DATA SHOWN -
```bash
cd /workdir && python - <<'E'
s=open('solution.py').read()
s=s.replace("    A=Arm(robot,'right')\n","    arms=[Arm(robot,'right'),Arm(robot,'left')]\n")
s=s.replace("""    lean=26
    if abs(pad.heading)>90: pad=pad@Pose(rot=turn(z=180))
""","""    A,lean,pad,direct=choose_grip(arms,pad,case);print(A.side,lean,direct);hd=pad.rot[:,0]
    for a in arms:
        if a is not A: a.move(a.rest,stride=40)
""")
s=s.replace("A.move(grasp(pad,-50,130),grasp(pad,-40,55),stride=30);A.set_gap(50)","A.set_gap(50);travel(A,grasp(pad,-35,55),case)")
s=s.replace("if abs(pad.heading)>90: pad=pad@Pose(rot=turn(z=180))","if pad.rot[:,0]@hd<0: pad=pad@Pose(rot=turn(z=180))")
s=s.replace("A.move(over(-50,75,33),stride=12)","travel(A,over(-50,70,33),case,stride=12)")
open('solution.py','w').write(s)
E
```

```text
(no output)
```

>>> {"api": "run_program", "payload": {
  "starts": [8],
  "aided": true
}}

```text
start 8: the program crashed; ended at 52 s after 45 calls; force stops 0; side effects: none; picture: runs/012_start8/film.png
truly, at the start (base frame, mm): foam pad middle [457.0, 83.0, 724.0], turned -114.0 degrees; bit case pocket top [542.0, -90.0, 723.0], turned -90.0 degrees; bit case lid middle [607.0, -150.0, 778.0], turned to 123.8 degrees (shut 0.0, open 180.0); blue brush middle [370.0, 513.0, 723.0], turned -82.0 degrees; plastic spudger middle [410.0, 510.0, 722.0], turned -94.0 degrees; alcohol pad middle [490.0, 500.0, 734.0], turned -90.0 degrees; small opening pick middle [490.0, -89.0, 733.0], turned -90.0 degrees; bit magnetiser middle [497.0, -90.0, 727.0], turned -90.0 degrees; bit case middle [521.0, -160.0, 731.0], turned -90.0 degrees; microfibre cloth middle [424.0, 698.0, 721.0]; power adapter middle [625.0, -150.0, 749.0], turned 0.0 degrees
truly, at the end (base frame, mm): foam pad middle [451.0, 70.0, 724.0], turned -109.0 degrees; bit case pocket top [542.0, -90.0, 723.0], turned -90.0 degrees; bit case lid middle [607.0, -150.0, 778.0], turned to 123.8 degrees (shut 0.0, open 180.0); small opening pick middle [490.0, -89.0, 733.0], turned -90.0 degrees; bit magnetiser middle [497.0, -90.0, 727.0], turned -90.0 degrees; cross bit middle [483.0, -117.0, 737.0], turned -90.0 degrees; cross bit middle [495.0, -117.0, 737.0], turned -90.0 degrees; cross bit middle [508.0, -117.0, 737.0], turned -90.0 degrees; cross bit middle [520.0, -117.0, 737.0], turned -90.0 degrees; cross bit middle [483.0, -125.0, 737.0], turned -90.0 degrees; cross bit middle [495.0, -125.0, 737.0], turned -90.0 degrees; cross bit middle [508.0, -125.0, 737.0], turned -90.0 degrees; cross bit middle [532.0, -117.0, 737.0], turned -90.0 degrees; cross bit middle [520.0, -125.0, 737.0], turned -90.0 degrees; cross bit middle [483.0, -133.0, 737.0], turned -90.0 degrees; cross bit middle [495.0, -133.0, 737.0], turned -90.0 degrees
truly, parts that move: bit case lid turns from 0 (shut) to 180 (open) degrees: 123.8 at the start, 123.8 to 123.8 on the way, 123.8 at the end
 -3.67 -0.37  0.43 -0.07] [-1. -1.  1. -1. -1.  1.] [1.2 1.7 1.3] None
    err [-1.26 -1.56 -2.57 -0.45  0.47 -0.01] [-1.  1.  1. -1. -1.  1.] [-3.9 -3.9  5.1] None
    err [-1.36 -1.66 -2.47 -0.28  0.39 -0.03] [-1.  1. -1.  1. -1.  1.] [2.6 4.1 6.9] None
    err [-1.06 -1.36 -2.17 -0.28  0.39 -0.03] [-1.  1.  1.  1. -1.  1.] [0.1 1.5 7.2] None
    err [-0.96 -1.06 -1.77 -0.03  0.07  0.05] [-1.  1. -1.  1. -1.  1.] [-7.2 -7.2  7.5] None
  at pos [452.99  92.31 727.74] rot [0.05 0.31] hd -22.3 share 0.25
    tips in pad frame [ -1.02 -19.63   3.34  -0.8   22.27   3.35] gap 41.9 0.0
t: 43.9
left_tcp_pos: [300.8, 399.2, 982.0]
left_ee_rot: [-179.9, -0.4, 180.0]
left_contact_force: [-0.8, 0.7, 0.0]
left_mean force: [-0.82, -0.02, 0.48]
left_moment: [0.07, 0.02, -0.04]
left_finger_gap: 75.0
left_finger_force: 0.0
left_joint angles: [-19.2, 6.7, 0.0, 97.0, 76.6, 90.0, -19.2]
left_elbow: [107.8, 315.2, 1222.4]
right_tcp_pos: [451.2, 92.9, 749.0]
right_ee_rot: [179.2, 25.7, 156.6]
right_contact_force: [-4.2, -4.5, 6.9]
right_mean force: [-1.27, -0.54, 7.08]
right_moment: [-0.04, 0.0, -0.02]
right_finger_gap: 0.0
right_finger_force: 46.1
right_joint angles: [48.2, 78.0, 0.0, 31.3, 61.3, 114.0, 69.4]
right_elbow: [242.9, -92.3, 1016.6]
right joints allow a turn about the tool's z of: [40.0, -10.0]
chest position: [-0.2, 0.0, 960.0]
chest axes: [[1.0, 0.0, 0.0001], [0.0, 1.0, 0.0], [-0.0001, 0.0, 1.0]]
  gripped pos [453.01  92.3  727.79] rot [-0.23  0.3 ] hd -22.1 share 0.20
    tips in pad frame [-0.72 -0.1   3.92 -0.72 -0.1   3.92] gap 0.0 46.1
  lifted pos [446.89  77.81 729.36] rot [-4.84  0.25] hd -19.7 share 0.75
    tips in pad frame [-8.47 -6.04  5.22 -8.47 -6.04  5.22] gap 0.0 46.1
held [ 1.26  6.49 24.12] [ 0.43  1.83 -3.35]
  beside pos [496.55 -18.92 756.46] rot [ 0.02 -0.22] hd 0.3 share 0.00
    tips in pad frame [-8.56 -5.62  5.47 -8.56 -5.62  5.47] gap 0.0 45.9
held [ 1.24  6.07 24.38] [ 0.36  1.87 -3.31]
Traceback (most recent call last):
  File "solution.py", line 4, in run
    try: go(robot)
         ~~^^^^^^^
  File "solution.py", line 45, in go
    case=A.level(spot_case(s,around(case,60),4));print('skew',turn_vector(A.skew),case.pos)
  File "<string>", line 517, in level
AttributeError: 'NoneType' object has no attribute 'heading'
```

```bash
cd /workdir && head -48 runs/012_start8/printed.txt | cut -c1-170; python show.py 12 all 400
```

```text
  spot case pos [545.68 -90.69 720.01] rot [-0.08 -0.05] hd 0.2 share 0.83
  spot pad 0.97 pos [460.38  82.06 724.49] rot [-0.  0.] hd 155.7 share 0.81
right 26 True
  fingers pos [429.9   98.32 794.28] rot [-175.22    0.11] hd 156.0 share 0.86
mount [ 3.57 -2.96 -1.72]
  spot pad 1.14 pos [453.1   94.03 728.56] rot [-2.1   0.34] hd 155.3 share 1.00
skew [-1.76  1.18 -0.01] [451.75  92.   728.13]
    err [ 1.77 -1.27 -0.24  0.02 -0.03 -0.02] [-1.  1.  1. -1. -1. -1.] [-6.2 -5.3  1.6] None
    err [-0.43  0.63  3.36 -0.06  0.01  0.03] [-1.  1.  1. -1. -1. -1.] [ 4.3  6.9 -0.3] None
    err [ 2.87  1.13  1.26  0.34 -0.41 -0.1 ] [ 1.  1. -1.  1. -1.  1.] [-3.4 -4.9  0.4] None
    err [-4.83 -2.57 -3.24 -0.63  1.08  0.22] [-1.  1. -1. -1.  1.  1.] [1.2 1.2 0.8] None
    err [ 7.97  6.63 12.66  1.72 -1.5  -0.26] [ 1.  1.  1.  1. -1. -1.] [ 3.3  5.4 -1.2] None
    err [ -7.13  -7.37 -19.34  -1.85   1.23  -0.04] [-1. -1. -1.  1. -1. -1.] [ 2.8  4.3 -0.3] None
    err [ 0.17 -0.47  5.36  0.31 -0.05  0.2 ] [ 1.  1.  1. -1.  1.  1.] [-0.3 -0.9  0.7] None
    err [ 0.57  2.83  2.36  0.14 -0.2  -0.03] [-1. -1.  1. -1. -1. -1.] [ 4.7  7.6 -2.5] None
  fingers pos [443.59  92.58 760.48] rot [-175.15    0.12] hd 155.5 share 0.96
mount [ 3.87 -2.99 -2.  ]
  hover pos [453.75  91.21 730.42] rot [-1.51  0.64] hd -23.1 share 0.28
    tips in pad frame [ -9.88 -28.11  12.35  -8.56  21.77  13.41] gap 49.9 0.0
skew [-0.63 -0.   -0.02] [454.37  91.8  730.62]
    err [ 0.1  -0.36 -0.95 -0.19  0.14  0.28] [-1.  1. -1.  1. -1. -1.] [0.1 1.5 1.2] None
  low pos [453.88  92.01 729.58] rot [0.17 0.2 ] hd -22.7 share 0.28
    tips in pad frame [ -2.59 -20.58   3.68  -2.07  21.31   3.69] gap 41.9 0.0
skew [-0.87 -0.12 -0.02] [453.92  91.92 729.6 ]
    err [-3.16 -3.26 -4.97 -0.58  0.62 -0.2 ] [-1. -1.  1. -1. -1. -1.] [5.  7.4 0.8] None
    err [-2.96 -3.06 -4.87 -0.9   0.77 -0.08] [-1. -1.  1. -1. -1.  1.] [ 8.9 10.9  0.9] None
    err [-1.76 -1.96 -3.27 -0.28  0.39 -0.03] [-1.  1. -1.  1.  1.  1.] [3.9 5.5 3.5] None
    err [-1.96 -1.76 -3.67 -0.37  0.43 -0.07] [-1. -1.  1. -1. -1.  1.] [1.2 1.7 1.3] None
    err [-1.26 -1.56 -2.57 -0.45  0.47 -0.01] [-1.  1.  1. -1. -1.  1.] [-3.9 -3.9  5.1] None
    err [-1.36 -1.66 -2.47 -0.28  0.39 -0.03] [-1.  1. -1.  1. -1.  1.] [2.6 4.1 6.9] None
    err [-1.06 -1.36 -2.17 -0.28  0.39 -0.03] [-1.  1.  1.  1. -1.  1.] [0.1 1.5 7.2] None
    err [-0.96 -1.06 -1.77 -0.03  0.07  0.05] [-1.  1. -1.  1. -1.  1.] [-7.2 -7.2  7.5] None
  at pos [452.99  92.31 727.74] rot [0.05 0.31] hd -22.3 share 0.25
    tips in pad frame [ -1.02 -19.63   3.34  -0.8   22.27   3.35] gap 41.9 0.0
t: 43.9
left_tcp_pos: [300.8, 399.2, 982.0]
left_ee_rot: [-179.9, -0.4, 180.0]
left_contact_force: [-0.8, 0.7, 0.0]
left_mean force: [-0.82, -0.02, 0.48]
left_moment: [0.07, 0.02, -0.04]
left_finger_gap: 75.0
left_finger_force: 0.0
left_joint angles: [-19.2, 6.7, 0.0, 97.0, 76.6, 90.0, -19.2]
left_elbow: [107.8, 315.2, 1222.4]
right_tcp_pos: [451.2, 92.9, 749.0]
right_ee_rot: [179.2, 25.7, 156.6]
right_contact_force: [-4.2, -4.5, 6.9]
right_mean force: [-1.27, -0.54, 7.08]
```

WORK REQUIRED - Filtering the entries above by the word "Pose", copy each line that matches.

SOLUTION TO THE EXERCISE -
    if abs(pad.heading)>90: pad=pad@Pose(rot=turn(z=180))
s=s.replace("if abs(pad.heading)>90: pad=pad@Pose(rot=turn(z=180))","if pad.rot[:,0]@hd<0: pad=pad@Pose(rot=turn(z=180))")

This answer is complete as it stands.